The security implication is direct: a single vulnerable package can affect more than 24 times as many projects as direct dependency counts would suggest.

This is what's known as dependency hell, and it creates a specific, nasty version of my little plumbing problem:

Your application (A)
  └── depends on Library B (v2.3)
        └── depends on Component C (v1.4)
              Security fix exists in C v2.0
              But C v2.0 breaks Library Bs API
              ** And nobody has maintained Library B in three years **

You can't upgrade C without breaking B. You can't fix B because no one's working on it. So A is stuck depending on a version of C with a known vulnerability, and there is no clean path out — only expensive ones. You'd need to either replace B entirely, fork and update B yourself, or rewrite the parts of A that use B. None of that is fast. Any often, there are way more than 3 levels of dependencies.

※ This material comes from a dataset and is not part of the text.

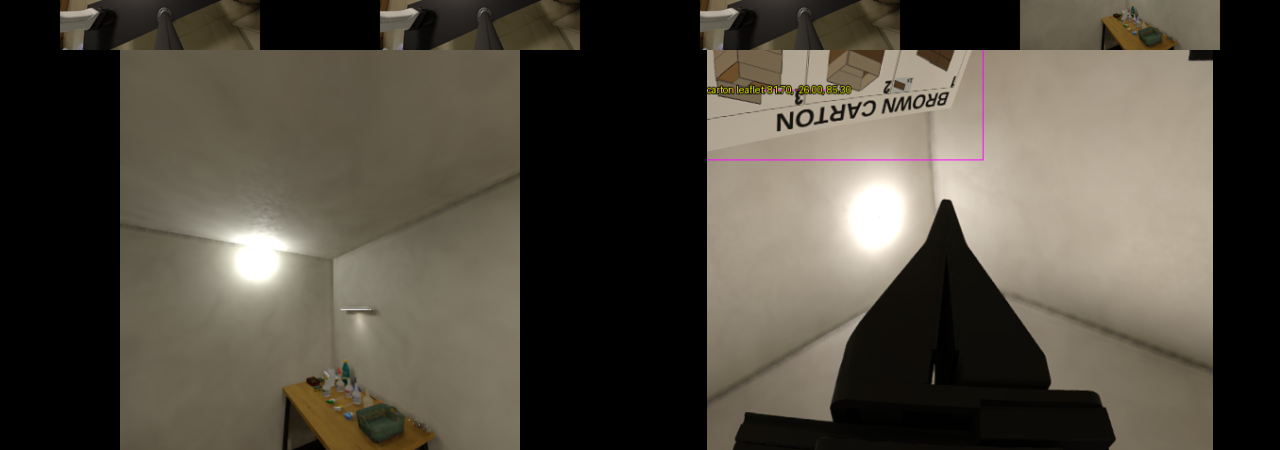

Now multiply this by the scale of what Mythos found. Thousands of vulnerabilities, scattered across codebases that are themselves tangled in dependency chains that nobody fully understands. Each fix is potentially a thread that, when pulled, unravels something else.

The Ground Is Already Shifting

The window for getting ahead of this is not large. Anthropic has Mythos. Other labs are close behind. The knowledge of how to find these vulnerabilities at scale already exists; the only question is how soon a version of it ends up being released by someone who isn't handing out $100 million in free credits to fix things first.

Finding the bugs is the tractable part. We are surprisingly good at that now. What we are much less good at is the compatibility problem at scale — the version incompatibilities, the unmaintained packages, the dependency chains that turn a straightforward fix into a multi-month engineering project, multiplied across thousands of vulnerabilities, in systems that are still running in production, in organizations that don't have the time or budget to do it right.

It's a very big problem, and not one we can see clearly or predict.

The city bus in the photograph didn't fall into that Pittsburgh sinkhole because nobody knew sinkholes could happen. It fell because nobody knew that particular sinkhole was there, underneath something heavy that couldn't stop in time.

We, as an industry, have a brief moment in time to fix the most critical issues before things really fall apart.

Thanks to Anthropic, we have a warning. And that's nothing to sneeze at.